Asimov followed The Caves of Steel three years later with The Naked Sun, in which Baley travels to Solaria, another Spacer world. Whereas Aurora boasts 50 robots for every person, on Solaria, there are 10,000 for each individual. On Solaria, there is a strong taboo against physical contact, which is thought to be inherently dirty, and the 20,000 residents “view” one another by a sort of hologram-video-conferencing. Solarians, even more than Aurorans, are devoted to individual comforts. The Solarians, in their splendid isolation, have no police detectives. This is why they call on Baley, from Earth—until the murder of the story, they claim to have had no crime. “We on Solaria have no experience with these things. In a way, we don’t understand people. There are too few of us here,” a Solarian leader tells Baley. The Solarians are individually wealthy and long-lived. But they do not innovate or, really, love.

Baley returns to Earth and reports to his superiors: “When you ordered me to Solaria, you asked a question; you asked what the weaknesses of the Outer Worlds were. Their strengths were their robots, their low population, their long lives, but what were their weaknesses?” Baley pauses, before delivering his punch line: “Their weaknesses, sir, are their robots, their low population, their long lives.”

It took Asimov 30 years to complete his trilogy, with The Robots of Dawn, published in 1983, which takes place on Aurora. Baley goes to Aurora to solve the “murder” of a robot. On his trip there, he reads up on the planet’s history. As the Auroran lifespan grew longer over the course of generations, he finds their history grows more and more boring. As they live longer and longer lives, Aurorans do less and less. A Solarian woman with whom he falls in love tells him, “[W] hen you live several centuries, you have plenty of time to lose thousands of things. Be th-thankful (sic) for short life.”

In Greek myth, long life is portrayed as individually perilous. Mortals are given immortality by way of punishment, as with Tantalus and Sisyphus. As a favor to Eos, the goddess of the dawn (not coincidentally known as Aurora in Roman mythology), Zeus bestows eternal life on her lover Tithonus. Tithonus lives forever but ages cruelly, becoming weak and senile.
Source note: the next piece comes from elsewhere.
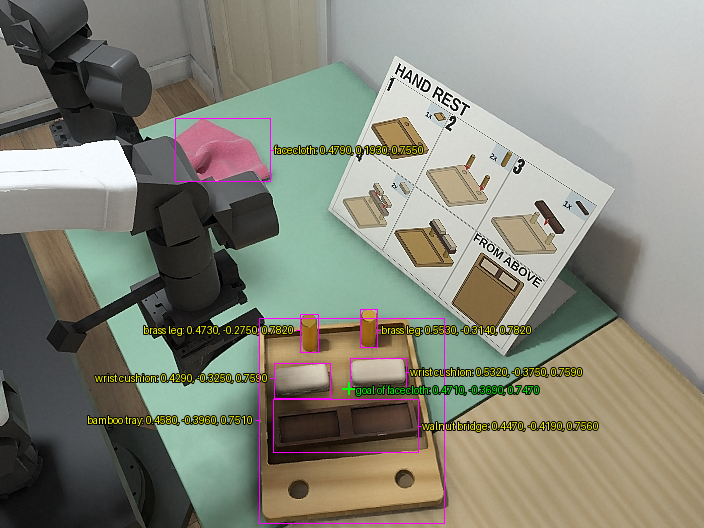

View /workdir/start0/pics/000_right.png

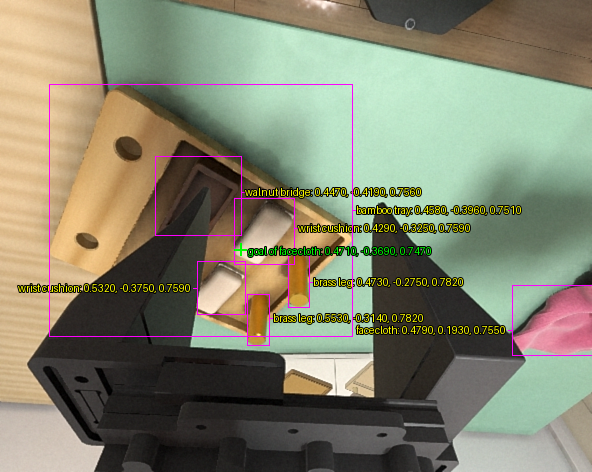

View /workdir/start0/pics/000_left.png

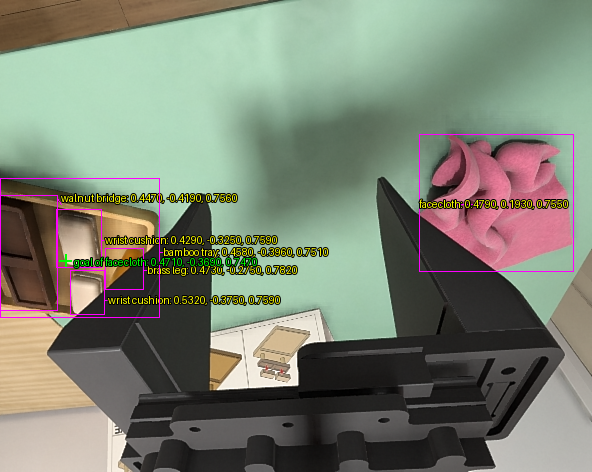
The same set of concerns underlies the various retellings of the legend of Faust, as in Oscar Wilde’s Dorian Gray, in which the quest for youth has perverse consequences at an individual level.

Asimov, though, is concerned not with the individual, but with the macro-effects of long life, which he portrays as stultifying. Auroran scientists “have three or three and a half centuries to devote to a problem, so that the thought arises that significant progress may be made in that time by a solitary worker. It becomes possible to feel a kind of intellectual greed-to want to accomplish something on your own … general advance is slowed on Spacer worlds as a result.”

It’s easy to dismiss Asimov’s imaginings as unrealistic. Earth, in The Caves of Steel, has a population of 8 billion, scarcely more than its present population. The only way to grow enough food to support the population is through giant vats of yeast—Asimov claims the population is far too large for conventional agriculture to suffice. But much of what he predicts resonates in small ways. Nobody now lives in the isolation of a Solarian, and yet my office is filled with people who prefer to send emails to one another instead of walking 10 seconds to briefly converse. (I suspect this is not atypical.) The children of the privileged are raised in structured, sheltered environments that have more of a common feel with Asimov’s Aurora, filled with individualistic strivers, than they do with the Earth of Caves, in which kids roughhouse harmlessly, blowing off steam in a shinier version of the 1950s.

His books are useful antigens to Whiggish ideas of technological progress. Earth will never become Aurora. But the tonier parts of Silicon Valley are already starting to resemble it. Asimov viewed part of the task of science fiction as accustoming readers to the idea of change, to the knowledge that “things will be different,” and so to help them plan for change with wisdom. Part of that wisdom is undertaking a healthy skepticism of technological fixes to problems like aging.